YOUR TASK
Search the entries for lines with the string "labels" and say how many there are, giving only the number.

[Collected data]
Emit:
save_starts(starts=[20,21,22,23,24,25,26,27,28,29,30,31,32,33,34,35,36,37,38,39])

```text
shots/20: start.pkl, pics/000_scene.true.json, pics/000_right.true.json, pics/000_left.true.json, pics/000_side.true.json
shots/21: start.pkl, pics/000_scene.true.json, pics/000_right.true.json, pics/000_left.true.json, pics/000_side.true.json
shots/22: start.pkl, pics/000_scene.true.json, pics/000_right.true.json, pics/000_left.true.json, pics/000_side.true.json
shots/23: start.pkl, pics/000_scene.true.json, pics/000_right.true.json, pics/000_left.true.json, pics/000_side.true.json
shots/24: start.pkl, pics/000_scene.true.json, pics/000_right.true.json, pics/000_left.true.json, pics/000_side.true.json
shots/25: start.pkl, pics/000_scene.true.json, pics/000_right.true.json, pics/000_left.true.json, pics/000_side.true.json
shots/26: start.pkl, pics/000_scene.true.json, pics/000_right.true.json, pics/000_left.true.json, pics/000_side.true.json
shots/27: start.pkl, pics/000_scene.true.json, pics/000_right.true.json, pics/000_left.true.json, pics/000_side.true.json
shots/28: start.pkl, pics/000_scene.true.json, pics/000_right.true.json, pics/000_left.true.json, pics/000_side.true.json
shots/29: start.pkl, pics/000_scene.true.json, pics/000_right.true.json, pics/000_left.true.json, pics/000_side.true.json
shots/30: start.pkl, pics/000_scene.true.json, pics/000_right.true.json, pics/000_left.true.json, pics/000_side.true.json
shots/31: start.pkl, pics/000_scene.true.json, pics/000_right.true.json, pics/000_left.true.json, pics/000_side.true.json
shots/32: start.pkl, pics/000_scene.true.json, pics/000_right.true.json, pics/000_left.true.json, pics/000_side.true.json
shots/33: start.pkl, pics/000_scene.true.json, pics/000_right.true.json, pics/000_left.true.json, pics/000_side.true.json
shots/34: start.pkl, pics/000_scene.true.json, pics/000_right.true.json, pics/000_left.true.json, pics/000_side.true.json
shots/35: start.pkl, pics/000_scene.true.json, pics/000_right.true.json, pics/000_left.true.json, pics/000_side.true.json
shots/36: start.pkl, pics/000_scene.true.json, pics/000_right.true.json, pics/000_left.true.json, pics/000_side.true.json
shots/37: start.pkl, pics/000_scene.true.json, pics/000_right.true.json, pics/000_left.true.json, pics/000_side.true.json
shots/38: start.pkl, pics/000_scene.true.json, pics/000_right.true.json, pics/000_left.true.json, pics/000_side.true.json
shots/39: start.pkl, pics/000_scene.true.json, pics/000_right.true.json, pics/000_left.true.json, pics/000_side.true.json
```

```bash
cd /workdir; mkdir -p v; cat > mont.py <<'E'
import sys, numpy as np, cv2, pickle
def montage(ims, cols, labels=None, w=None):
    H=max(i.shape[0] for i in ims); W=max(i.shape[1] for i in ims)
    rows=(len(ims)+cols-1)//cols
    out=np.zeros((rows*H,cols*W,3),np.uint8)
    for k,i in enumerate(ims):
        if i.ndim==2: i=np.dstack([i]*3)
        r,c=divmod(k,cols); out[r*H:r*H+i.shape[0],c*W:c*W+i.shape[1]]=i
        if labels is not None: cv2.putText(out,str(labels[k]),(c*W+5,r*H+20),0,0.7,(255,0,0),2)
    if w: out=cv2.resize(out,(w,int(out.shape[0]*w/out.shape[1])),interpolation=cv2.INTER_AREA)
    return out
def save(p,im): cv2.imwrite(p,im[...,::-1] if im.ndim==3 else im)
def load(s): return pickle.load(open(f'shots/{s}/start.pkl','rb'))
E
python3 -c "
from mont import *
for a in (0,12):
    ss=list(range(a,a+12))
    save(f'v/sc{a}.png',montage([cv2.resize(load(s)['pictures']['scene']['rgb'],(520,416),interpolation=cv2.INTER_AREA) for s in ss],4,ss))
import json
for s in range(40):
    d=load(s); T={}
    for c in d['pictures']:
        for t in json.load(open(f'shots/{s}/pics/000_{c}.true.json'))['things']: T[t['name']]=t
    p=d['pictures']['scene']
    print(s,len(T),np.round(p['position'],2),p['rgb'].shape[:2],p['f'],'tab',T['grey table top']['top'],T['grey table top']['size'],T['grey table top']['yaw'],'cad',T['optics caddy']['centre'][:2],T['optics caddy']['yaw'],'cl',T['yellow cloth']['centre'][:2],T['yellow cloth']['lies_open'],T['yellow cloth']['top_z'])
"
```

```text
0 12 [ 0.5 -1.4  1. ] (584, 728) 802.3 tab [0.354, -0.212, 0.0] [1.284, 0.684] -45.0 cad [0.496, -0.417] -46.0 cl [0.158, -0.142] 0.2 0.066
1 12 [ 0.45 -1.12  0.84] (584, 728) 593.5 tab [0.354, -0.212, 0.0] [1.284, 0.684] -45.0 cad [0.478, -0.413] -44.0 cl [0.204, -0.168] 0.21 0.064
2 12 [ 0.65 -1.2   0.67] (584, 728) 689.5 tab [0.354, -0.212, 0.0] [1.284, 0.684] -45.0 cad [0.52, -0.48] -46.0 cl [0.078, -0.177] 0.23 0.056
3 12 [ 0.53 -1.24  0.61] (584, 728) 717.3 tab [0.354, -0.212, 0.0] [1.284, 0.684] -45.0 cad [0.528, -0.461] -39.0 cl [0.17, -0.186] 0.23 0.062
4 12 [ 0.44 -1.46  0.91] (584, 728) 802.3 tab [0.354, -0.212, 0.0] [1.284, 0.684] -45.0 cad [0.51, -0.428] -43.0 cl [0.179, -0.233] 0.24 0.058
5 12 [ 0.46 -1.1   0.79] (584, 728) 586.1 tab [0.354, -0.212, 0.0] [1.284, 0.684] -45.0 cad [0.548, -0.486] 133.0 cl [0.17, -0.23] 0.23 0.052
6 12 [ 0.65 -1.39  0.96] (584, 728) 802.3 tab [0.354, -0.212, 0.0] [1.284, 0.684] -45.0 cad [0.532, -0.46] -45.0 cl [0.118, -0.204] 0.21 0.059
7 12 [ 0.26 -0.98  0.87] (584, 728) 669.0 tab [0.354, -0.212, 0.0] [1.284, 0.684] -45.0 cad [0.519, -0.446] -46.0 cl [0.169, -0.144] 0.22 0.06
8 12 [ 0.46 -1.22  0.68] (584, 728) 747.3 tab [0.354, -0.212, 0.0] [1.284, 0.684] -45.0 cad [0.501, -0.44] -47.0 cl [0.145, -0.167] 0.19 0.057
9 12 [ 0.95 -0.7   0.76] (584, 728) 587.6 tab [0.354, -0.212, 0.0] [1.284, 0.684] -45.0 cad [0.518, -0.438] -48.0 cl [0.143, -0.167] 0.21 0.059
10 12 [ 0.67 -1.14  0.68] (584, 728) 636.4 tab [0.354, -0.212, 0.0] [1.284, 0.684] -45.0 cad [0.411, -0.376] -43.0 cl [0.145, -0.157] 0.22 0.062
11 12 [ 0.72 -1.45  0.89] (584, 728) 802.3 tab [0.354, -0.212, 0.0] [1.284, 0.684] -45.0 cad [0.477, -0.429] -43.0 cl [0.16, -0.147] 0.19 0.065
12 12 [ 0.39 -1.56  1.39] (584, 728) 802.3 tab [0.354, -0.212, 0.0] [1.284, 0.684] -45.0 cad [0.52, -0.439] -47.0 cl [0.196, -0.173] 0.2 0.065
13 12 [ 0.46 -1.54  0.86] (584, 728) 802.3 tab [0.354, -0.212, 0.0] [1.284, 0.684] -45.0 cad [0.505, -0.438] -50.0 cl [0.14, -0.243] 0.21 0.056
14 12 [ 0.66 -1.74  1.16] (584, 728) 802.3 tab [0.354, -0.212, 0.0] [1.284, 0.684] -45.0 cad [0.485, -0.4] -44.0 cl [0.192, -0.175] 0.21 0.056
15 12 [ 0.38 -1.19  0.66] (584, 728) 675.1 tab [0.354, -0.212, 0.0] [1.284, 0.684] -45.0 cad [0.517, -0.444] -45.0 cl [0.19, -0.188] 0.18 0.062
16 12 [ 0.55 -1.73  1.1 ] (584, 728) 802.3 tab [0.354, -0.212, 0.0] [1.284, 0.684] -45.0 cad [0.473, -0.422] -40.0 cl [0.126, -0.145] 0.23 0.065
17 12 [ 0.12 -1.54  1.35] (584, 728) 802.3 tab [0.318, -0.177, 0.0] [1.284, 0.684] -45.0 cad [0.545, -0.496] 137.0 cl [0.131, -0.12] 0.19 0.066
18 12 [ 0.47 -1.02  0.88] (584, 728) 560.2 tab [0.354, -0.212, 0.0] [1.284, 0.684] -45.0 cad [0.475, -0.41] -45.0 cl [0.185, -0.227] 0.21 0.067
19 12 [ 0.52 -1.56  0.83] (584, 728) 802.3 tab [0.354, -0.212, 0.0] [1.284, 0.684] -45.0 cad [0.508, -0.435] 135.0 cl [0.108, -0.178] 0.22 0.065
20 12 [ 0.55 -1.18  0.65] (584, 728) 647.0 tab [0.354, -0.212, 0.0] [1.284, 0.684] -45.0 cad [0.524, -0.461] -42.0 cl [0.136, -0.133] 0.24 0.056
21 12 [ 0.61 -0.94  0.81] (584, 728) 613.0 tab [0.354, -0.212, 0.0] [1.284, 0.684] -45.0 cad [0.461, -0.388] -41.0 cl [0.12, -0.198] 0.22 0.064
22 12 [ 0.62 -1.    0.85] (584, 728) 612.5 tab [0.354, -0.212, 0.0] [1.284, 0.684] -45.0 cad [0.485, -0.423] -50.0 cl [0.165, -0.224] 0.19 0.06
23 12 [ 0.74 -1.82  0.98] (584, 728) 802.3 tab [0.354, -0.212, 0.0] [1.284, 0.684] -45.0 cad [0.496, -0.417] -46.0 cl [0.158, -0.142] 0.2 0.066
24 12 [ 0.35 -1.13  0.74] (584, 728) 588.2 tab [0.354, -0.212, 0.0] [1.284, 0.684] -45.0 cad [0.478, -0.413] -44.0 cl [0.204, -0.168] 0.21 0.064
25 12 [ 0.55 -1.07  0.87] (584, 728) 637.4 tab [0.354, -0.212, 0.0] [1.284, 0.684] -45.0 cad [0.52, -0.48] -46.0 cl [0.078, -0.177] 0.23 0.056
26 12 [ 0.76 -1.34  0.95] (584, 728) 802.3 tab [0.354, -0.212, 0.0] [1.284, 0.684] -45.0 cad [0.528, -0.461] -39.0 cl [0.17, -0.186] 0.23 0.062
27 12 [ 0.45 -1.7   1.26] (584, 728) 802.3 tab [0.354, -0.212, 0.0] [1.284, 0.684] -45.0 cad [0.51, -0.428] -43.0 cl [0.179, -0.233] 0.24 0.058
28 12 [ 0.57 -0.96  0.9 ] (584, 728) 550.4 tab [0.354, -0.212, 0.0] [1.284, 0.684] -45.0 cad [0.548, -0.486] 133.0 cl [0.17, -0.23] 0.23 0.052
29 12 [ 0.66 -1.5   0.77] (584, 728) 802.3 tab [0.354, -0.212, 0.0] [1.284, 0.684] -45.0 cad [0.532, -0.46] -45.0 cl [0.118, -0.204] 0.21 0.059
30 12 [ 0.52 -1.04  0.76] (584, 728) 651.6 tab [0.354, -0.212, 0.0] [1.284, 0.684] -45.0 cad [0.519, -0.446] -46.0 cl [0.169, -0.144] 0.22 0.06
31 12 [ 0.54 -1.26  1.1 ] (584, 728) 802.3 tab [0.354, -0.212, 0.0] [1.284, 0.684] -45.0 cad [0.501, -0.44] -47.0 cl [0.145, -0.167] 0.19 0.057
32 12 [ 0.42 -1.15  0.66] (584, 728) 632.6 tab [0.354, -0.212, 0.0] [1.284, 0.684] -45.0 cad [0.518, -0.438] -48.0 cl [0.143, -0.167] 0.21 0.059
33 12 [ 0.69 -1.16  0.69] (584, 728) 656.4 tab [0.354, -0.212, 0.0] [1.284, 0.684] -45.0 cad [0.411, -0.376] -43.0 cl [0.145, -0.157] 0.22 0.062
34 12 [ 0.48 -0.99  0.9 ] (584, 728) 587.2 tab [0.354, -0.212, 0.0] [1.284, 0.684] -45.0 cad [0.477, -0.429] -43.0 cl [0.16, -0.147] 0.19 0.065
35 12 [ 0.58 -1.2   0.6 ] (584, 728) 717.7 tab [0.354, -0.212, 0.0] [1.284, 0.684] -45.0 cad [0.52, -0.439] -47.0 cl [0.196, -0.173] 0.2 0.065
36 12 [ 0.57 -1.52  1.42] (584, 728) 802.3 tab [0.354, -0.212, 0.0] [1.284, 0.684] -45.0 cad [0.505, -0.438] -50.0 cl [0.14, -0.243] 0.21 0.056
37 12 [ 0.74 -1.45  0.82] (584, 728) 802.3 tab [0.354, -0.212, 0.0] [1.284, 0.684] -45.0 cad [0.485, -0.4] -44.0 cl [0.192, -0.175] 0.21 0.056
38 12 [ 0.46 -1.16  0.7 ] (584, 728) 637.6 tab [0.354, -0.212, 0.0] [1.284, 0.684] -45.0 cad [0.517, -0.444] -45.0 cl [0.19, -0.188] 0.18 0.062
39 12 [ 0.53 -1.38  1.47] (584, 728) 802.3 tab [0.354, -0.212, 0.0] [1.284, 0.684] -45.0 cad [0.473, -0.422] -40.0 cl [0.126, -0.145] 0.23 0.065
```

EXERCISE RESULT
2